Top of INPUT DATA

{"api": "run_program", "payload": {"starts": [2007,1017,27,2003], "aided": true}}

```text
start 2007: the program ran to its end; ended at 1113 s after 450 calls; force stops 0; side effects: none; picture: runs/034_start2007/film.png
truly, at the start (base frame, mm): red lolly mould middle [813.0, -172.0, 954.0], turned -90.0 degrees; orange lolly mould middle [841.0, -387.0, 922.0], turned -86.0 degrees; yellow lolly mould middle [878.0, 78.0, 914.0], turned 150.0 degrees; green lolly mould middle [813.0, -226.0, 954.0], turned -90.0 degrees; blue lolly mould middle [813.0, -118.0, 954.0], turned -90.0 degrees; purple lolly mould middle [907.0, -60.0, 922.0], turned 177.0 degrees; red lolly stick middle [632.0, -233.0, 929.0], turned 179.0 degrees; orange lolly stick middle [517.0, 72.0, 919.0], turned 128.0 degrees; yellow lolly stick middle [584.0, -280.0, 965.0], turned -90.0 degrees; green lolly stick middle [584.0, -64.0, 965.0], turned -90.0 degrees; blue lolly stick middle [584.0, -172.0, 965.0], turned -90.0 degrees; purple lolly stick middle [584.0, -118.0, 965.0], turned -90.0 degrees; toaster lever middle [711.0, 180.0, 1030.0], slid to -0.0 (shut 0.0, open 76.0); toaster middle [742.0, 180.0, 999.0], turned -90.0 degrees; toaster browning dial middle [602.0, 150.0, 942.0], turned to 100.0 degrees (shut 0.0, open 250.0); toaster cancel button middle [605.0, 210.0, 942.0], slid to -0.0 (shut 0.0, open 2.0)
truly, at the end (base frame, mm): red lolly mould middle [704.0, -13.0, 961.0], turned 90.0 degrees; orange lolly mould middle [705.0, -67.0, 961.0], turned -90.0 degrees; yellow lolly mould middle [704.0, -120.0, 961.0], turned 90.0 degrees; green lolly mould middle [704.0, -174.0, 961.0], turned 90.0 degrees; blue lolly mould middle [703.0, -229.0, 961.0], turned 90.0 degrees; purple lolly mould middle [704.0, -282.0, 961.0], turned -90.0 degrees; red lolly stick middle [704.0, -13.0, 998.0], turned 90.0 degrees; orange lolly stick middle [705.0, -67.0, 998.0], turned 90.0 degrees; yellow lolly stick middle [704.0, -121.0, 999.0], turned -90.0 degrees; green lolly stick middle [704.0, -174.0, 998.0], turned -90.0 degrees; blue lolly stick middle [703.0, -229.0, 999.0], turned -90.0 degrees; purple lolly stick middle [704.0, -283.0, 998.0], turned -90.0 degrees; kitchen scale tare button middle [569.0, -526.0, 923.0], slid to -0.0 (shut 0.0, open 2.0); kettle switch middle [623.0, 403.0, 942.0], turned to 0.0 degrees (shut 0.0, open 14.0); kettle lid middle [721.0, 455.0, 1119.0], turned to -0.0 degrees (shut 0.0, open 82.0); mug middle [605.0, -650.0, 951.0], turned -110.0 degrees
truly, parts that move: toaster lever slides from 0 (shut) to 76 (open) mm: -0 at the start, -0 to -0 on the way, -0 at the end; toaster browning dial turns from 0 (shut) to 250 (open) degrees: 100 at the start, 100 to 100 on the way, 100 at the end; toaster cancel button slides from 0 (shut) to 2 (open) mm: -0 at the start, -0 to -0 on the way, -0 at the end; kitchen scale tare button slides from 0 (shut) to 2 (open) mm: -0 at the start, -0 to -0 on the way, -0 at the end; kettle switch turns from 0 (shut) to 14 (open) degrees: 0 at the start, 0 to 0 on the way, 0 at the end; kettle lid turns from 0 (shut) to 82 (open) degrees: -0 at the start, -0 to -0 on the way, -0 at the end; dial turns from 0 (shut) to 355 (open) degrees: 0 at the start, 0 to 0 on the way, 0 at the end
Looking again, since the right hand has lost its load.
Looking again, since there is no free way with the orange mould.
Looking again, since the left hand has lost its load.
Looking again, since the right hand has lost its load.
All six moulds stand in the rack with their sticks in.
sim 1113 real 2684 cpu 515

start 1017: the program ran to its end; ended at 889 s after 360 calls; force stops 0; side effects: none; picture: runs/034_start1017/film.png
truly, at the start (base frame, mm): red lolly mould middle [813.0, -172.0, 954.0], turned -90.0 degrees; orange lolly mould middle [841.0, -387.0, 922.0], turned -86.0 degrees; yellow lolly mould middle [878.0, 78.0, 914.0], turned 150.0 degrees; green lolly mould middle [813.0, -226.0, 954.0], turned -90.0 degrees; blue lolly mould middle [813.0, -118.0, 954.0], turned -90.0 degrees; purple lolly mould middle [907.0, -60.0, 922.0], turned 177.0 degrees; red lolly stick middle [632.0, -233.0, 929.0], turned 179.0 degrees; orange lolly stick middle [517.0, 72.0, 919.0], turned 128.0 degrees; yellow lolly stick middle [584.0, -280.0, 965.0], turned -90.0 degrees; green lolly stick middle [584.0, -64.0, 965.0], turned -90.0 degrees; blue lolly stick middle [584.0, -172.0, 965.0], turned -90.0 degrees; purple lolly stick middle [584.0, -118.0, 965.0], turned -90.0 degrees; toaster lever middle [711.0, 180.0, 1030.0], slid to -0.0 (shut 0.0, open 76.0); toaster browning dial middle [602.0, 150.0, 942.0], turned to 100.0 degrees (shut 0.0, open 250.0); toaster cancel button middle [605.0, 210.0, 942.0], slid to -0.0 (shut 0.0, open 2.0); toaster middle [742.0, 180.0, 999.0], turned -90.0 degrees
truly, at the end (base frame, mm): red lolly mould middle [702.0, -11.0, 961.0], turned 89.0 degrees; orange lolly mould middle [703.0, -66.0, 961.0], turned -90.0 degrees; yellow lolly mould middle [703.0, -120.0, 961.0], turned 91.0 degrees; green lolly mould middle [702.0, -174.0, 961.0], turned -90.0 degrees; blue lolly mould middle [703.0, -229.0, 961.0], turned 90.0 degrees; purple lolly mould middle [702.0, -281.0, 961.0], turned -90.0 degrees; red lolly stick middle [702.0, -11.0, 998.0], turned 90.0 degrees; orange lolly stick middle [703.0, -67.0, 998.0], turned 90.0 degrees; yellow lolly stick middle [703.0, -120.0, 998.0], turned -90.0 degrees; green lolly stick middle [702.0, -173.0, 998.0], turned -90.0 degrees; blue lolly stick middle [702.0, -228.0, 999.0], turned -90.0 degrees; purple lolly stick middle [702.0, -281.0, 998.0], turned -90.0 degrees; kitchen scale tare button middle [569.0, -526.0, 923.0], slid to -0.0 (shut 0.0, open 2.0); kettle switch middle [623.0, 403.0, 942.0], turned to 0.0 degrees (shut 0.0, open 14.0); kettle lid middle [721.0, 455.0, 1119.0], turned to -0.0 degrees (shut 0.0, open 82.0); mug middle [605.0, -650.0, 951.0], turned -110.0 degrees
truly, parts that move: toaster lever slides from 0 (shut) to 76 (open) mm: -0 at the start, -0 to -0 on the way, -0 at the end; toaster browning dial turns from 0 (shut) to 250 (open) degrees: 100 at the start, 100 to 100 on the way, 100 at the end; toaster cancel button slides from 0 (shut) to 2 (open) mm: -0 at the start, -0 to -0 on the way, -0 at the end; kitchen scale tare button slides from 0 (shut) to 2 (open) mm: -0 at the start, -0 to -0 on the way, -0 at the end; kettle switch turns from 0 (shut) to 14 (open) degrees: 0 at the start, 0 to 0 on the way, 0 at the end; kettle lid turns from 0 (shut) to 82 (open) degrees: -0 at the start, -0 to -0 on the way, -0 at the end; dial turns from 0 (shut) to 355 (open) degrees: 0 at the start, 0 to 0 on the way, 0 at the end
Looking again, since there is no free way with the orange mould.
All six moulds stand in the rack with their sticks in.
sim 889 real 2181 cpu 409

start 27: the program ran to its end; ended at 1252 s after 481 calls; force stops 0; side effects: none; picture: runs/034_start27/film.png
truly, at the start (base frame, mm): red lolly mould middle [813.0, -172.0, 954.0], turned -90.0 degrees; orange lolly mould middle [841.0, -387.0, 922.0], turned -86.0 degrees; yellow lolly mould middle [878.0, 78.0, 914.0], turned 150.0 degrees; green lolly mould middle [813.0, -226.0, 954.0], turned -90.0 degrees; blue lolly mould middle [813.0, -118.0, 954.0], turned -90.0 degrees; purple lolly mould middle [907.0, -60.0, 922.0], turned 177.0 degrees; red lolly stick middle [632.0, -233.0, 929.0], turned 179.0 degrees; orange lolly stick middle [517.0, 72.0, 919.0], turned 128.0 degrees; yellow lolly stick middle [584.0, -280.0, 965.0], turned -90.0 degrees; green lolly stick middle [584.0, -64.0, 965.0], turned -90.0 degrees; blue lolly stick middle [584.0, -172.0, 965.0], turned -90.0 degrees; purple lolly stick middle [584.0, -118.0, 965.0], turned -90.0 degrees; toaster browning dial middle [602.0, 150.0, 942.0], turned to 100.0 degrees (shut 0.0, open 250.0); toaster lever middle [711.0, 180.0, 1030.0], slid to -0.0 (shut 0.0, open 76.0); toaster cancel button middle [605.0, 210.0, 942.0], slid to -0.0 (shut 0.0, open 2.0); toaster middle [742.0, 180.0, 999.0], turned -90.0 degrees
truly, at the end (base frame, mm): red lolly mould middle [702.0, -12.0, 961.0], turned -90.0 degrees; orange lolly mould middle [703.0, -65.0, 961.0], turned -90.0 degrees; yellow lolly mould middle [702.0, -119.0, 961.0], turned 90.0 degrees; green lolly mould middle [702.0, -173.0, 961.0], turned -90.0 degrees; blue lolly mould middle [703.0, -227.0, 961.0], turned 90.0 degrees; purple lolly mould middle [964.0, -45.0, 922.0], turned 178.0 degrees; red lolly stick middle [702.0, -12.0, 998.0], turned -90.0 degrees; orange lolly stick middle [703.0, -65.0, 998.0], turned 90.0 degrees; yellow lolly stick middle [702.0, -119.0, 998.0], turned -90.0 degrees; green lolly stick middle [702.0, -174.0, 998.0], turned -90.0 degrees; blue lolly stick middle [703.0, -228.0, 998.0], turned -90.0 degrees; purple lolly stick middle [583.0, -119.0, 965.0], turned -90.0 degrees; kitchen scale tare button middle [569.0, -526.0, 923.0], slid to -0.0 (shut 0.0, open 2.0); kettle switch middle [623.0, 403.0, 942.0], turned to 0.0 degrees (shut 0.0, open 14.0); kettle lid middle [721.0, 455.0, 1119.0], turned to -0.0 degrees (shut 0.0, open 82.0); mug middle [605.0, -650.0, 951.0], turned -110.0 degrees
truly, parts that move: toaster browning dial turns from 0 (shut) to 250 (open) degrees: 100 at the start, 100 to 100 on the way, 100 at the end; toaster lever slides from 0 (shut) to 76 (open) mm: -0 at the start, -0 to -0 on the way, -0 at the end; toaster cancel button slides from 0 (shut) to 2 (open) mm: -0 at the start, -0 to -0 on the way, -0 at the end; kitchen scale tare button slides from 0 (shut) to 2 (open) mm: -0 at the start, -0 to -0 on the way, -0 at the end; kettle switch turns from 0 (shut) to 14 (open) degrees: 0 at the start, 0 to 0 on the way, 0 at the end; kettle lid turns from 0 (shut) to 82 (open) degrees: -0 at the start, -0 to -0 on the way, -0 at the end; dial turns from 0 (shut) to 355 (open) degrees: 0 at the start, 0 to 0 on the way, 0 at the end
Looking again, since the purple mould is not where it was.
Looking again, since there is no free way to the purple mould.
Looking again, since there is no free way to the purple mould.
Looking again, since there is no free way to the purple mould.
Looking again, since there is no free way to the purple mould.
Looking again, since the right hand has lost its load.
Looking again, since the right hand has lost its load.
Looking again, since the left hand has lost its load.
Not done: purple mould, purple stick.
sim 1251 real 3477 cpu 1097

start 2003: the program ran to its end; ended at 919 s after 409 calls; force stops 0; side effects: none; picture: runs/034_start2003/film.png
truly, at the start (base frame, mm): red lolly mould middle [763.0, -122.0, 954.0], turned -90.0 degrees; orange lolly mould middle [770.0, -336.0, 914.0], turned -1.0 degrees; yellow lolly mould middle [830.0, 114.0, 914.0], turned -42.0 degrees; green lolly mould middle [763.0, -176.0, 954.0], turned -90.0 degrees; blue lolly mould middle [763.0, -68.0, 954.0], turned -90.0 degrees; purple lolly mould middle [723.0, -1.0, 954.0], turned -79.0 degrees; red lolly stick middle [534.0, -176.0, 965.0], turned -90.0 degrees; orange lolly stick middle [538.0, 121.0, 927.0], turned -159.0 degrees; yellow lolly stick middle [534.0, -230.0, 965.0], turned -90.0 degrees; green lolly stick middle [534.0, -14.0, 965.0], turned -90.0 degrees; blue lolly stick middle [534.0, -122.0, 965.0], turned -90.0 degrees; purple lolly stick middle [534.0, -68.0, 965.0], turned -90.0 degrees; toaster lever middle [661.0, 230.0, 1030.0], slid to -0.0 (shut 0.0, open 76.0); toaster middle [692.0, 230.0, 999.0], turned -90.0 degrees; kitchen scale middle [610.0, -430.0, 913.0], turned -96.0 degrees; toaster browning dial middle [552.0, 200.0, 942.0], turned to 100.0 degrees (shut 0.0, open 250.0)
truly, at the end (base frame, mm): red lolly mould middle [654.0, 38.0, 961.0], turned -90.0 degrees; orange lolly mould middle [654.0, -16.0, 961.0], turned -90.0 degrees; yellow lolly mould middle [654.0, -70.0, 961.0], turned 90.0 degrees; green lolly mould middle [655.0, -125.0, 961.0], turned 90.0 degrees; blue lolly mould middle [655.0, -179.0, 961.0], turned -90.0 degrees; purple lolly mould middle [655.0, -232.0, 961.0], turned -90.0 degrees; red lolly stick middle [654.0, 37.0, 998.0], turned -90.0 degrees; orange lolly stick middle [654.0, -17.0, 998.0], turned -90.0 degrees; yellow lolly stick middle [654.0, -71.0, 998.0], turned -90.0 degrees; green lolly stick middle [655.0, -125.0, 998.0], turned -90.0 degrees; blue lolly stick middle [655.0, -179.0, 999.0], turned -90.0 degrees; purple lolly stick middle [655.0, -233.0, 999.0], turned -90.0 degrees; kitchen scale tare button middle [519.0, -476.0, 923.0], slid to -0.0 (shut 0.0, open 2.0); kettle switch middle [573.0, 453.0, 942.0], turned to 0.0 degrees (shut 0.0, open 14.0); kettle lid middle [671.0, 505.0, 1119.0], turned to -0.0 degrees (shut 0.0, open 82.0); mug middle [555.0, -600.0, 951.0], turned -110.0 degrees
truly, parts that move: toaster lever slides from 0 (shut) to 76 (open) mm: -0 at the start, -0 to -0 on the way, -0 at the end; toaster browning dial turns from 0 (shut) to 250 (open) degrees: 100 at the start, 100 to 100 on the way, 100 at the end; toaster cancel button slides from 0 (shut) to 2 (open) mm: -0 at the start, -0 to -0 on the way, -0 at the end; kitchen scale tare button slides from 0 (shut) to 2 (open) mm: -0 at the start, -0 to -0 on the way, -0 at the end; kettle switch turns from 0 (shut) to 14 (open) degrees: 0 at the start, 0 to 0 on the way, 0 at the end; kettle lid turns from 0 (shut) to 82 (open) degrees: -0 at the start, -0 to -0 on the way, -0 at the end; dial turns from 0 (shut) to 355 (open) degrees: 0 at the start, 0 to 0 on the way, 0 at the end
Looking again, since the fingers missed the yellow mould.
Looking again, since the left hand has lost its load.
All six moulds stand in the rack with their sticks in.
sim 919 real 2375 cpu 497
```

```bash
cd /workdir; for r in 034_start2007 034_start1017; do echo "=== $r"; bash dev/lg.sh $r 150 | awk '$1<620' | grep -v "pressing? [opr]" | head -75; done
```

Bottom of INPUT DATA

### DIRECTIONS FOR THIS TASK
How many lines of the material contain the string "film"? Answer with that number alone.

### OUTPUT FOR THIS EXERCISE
4